I would not be here if it wasn’t for my mother. She is all over my work, because she is the first leader I ever met. She is the first teacher and educator I ever met.  This was a woman who came from South Carolina with nothing as a 19, 20 year old and basically had a grade school education. She packed everything into a little suitcase and came here looking for a better life. She met my father. And unfortunately my father was not a good man. There are some good men in this country but he certainly wasn’t one of them. He was a player. He pimped my mother, got her pregnant, then didn’t bother to be around.

My mother could have crumbled under the weight of all that. I was raised on welfare, food stamps, government cheese – the kind of poverty I wouldn’t wish on anyone.  I think about where I am now; I’ve published ten books, I’ve traveled to 46 of the 50 states in this country, I’ve traveled overseas many times, I’ve been on television and have done some things I could not have imagined growing up as a boy in Jersey City, New Jersey. It’s all because of my mother.

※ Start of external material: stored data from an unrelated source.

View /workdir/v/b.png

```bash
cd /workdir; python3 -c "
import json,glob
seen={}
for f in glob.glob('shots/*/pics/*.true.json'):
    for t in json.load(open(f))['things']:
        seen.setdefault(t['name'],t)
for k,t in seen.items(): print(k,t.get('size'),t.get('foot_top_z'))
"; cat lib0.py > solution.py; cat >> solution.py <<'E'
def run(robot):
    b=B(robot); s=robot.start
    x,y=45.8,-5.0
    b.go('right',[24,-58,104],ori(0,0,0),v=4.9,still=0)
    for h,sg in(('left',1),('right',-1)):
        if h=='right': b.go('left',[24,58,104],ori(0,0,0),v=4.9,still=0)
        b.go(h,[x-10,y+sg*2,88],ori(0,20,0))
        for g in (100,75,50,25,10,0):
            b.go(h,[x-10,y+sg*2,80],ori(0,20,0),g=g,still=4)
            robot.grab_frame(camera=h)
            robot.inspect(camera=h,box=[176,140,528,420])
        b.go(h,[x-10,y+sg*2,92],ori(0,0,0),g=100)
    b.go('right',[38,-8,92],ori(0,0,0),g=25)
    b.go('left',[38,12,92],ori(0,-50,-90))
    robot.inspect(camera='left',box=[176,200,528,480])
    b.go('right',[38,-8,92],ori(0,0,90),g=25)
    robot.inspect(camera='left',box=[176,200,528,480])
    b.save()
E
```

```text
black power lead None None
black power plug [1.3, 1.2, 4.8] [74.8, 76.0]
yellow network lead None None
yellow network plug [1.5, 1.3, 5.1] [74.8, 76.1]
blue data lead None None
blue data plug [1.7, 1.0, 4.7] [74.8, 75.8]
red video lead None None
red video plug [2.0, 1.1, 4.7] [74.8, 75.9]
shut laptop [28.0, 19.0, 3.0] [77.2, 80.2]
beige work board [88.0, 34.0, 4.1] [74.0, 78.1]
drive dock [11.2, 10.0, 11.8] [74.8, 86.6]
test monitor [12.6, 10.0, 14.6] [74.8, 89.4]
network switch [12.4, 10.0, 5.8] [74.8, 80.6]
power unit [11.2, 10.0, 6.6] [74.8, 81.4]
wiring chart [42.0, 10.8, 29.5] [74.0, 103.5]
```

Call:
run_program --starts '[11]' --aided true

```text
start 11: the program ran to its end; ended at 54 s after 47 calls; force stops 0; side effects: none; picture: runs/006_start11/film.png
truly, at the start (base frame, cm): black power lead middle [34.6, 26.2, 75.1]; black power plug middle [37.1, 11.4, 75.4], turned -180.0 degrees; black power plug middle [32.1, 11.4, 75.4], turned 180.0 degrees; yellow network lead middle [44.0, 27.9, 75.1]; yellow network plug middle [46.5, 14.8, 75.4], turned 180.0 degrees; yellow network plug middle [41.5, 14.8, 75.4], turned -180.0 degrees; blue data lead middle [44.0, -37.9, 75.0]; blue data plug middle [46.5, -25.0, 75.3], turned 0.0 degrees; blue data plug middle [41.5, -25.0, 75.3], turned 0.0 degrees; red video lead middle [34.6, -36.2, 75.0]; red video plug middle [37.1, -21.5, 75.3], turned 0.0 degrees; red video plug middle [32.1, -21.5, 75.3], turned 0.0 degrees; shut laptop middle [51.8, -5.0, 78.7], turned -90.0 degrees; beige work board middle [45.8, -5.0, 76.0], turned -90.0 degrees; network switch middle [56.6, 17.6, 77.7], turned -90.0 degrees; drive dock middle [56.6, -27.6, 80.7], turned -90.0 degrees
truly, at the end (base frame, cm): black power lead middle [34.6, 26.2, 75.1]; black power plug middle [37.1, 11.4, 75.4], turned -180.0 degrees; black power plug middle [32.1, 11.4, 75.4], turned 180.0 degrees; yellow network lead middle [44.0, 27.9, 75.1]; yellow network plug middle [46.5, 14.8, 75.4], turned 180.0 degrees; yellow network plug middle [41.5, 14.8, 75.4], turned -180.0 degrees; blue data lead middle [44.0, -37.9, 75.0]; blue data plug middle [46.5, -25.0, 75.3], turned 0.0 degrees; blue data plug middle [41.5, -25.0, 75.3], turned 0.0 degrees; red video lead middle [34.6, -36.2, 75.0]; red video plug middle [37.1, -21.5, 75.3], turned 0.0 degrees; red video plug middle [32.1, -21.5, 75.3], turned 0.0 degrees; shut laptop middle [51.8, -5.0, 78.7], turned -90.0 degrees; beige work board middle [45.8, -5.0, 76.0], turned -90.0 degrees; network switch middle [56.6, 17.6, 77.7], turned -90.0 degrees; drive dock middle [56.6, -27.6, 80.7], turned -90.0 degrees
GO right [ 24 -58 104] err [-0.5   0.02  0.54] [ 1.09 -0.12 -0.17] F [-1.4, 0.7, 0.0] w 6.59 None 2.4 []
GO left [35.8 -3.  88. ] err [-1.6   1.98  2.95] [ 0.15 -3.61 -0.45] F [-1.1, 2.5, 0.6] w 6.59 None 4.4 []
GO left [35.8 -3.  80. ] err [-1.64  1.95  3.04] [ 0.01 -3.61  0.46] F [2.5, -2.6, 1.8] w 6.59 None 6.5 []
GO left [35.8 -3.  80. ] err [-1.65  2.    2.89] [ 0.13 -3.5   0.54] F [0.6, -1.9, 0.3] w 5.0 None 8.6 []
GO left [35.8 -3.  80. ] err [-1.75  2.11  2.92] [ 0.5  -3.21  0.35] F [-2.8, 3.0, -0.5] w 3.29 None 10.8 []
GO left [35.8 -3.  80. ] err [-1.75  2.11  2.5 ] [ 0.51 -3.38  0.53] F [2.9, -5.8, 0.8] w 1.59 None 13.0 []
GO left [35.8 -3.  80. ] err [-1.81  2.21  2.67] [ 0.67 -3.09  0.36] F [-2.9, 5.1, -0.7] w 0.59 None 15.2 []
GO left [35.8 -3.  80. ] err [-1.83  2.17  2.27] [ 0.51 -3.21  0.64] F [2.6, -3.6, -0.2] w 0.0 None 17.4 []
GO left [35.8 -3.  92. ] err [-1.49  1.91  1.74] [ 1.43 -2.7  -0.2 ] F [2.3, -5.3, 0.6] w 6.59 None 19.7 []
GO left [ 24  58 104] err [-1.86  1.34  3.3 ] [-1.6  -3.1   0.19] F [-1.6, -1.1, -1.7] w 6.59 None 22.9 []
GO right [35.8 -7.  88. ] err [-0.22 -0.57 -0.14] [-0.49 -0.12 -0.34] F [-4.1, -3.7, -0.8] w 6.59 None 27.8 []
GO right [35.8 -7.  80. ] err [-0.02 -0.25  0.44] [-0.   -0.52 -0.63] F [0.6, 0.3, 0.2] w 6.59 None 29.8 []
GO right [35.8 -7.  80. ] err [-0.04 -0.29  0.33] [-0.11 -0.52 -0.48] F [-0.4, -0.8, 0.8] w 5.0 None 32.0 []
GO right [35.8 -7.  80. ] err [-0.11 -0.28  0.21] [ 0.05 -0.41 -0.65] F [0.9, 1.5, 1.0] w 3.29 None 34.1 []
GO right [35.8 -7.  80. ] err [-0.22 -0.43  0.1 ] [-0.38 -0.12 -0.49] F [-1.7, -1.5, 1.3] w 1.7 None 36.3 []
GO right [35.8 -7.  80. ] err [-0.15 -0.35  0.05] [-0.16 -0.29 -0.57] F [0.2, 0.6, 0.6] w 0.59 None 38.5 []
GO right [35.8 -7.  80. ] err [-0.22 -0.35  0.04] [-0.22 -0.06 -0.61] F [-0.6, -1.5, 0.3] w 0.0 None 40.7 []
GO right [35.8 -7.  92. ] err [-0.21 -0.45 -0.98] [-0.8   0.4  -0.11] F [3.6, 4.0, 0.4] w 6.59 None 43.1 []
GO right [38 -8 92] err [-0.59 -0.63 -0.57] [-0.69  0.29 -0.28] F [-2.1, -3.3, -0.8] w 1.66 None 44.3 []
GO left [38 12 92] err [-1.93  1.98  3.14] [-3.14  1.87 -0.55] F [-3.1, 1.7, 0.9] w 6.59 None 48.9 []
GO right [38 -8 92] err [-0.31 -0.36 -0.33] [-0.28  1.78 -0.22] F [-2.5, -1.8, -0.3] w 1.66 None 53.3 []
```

She told me when I was three years old, when I was four years old, when I was five years old, ‘you’re going to be a doctor, you’re going to be a lawyer, you’re going to go to college’. And even though I didn’t become a doctor or a lawyer, what she was doing in spite of her lack of a formal education, was planting the seeds in me of learning, of appreciating education, falling in love with reading. She took me to the library as a child every Saturday. My mother never read or took out  a single book herself. We both had library cards, but she got it to show me that I should have one. I realized I wanted to be a writer as a boy, because she exposed me to that world.

That’s one reason why in Brooklyn, every single morning, when I see groups of young people going to school, I go up to them and I start making conversation and I say repeat after me ‘I am a genius.’ Some of them laugh and chuckle but it’s important to tell children early on that they can do anything they want with their lives. That’s what my mother did. To this day, I always turn back to God, my mother and education by way of always reading something, whether it’s Shakespeare, Bell Hooks, or Gloria Steinem.